Wie groß der Unterschied zwischen Rohdaten und veröffentlichtem Wert ausfallen kann, zeigt laut Wahlforscher Faas das Beispiel der Forschungsgruppe Wahlen, einem Institut für Wahlanalysen: In den Rohdaten für den aktuellen Bundestrend geben 21 Prozent der Befragten mit Parteipräferenz die AfD an – das nennt das Institut „politische Stimmung“. In der veröffentlichten Projektion – also dem um Verzerrungen bereinigten und mit Erfahrungswerten hochgerechneten Wert – sind es dagegen 27 Prozent. „Ich glaube nicht, dass sich diese Differenz vor allem durch soziale Erwünschtheit erklären lässt“, sagt der Politikwissenschaftler. „Wahrscheinlicher ist, dass bestimmte AfD-Wähler schlechter erreicht werden oder häufiger die Teilnahme verweigern.“

Der Politikwissenschaftler Thorsten Faas von der Freien Universität Berlin. Foto: Jamie Napier

Faas wünscht sich von den Instituten mehr Offenheit im Umgang mit Unsicherheiten. „Realistischer wäre es, wenn die Institute sagen würden: Eine Partei liegt zwischen 28 und 32 Prozent – statt den Eindruck zu erwecken, es seien genau 30 Prozent“, sagt er.

Dass es auch anders geht, zeigt der Blick nach Österreich. Dort wird die Schwankungsbreite bei Wahlumfragen häufiger neben den veröffentlichten Zahlen angegeben. Der Branchenverband VdMI empfiehlt dieses Vorgehen ausdrücklich.

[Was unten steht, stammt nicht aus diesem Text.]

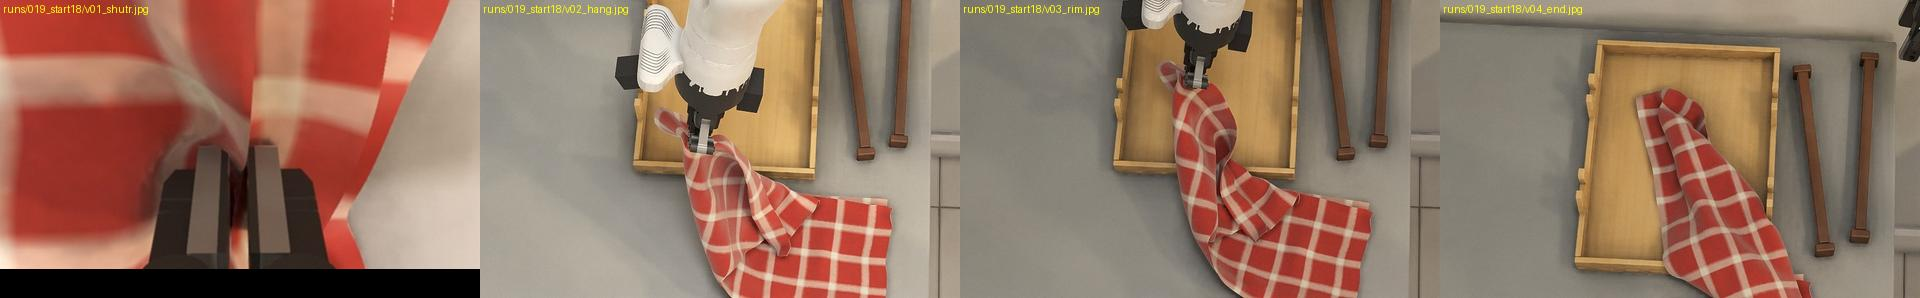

Die deutschen Branchenverbände hingegen empfehlen, bei veröffentlichten Umfragen ein statistisches Fehlerintervall anzugeben – „sofern möglich und methodisch gerechtfertigt“.

Die Folge: In der öffentlichen Wahrnehmung können die Prozentwerte genauer erscheinen, als sie tatsächlich sind. Aus einem statistischen Korridor wird schnell eine punktgenaue Zahl – und aus einem Prozentpunkt eine neue Schlagzeile.